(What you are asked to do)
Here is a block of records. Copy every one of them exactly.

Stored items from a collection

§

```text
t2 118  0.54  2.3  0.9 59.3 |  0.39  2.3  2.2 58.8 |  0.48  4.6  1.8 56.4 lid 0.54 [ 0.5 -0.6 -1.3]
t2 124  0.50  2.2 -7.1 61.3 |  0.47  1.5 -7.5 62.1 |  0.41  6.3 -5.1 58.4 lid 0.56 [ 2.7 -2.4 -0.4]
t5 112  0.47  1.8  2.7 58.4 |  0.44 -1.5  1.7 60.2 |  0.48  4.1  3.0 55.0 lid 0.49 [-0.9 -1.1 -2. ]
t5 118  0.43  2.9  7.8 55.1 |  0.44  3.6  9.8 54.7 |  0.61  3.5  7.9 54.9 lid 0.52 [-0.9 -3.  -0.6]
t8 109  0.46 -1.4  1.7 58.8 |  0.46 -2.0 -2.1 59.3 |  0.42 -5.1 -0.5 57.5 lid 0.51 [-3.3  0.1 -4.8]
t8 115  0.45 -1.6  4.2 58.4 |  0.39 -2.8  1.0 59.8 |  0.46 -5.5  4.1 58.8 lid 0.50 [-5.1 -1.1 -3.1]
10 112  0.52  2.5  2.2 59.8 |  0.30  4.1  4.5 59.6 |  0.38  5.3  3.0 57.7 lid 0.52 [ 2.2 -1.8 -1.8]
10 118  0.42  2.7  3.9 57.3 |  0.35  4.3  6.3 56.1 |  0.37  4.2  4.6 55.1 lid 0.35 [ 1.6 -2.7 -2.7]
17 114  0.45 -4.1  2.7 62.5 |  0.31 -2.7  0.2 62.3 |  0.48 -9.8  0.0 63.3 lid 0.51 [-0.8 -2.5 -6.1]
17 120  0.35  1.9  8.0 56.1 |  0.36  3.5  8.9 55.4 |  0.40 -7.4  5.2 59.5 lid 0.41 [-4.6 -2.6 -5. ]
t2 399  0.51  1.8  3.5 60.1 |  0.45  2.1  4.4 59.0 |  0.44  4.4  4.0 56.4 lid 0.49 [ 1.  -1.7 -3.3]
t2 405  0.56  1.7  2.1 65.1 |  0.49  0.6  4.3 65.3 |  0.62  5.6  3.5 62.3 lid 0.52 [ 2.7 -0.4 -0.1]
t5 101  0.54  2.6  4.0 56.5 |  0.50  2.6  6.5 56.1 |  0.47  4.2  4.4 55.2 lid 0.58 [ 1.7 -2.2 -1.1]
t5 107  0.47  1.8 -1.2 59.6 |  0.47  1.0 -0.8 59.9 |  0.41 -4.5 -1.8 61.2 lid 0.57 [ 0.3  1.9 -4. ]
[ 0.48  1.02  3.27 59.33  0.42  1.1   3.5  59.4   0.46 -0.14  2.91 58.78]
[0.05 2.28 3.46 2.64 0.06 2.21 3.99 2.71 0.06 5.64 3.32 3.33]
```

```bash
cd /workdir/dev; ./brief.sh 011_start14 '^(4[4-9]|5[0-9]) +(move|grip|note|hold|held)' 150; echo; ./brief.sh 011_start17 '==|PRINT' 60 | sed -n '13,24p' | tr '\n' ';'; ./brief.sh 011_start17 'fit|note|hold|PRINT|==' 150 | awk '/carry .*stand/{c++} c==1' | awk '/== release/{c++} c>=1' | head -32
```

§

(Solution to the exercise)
```text
t2 118  0.54  2.3  0.9 59.3 |  0.39  2.3  2.2 58.8 |  0.48  4.6  1.8 56.4 lid 0.54 [ 0.5 -0.6 -1.3]
t2 124  0.50  2.2 -7.1 61.3 |  0.47  1.5 -7.5 62.1 |  0.41  6.3 -5.1 58.4 lid 0.56 [ 2.7 -2.4 -0.4]
t5 112  0.47  1.8  2.7 58.4 |  0.44 -1.5  1.7 60.2 |  0.48  4.1  3.0 55.0 lid 0.49 [-0.9 -1.1 -2. ]
t5 118  0.43  2.9  7.8 55.1 |  0.44  3.6  9.8 54.7 |  0.61  3.5  7.9 54.9 lid 0.52 [-0.9 -3.  -0.6]
t8 109  0.46 -1.4  1.7 58.8 |  0.46 -2.0 -2.1 59.3 |  0.42 -5.1 -0.5 57.5 lid 0.51 [-3.3  0.1 -4.8]
t8 115  0.45 -1.6  4.2 58.4 |  0.39 -2.8  1.0 59.8 |  0.46 -5.5  4.1 58.8 lid 0.50 [-5.1 -1.1 -3.1]
10 112  0.52  2.5  2.2 59.8 |  0.30  4.1  4.5 59.6 |  0.38  5.3  3.0 57.7 lid 0.52 [ 2.2 -1.8 -1.8]
10 118  0.42  2.7  3.9 57.3 |  0.35  4.3  6.3 56.1 |  0.37  4.2  4.6 55.1 lid 0.35 [ 1.6 -2.7 -2.7]
17 114  0.45 -4.1  2.7 62.5 |  0.31 -2.7  0.2 62.3 |  0.48 -9.8  0.0 63.3 lid 0.51 [-0.8 -2.5 -6.1]
17 120  0.35  1.9  8.0 56.1 |  0.36  3.5  8.9 55.4 |  0.40 -7.4  5.2 59.5 lid 0.41 [-4.6 -2.6 -5. ]
t2 399  0.51  1.8  3.5 60.1 |  0.45  2.1  4.4 59.0 |  0.44  4.4  4.0 56.4 lid 0.49 [ 1.  -1.7 -3.3]
t2 405  0.56  1.7  2.1 65.1 |  0.49  0.6  4.3 65.3 |  0.62  5.6  3.5 62.3 lid 0.52 [ 2.7 -0.4 -0.1]
t5 101  0.54  2.6  4.0 56.5 |  0.50  2.6  6.5 56.1 |  0.47  4.2  4.4 55.2 lid 0.58 [ 1.7 -2.2 -1.1]
t5 107  0.47  1.8 -1.2 59.6 |  0.47  1.0 -0.8 59.9 |  0.41 -4.5 -1.8 61.2 lid 0.57 [ 0.3  1.9 -4. ]
[ 0.48  1.02  3.27 59.33  0.42  1.1   3.5  59.4   0.46 -0.14  2.91 58.78]
[0.05 2.28 3.46 2.64 0.06 2.21 3.99 2.71 0.06 5.64 3.32 3.33]
```

```bash
cd /workdir/dev; ./brief.sh 011_start14 '^(4[4-9]|5[0-9]) +(move|grip|note|hold|held)' 150; echo; ./brief.sh 011_start17 '==|PRINT' 60 | sed -n '13,24p' | tr '\n' ';'; ./brief.sh 011_start17 'fit|note|hold|PRINT|==' 150 | awk '/carry .*stand/{c++} c==1' | awk '/== release/{c++} c>=1' | head -32
```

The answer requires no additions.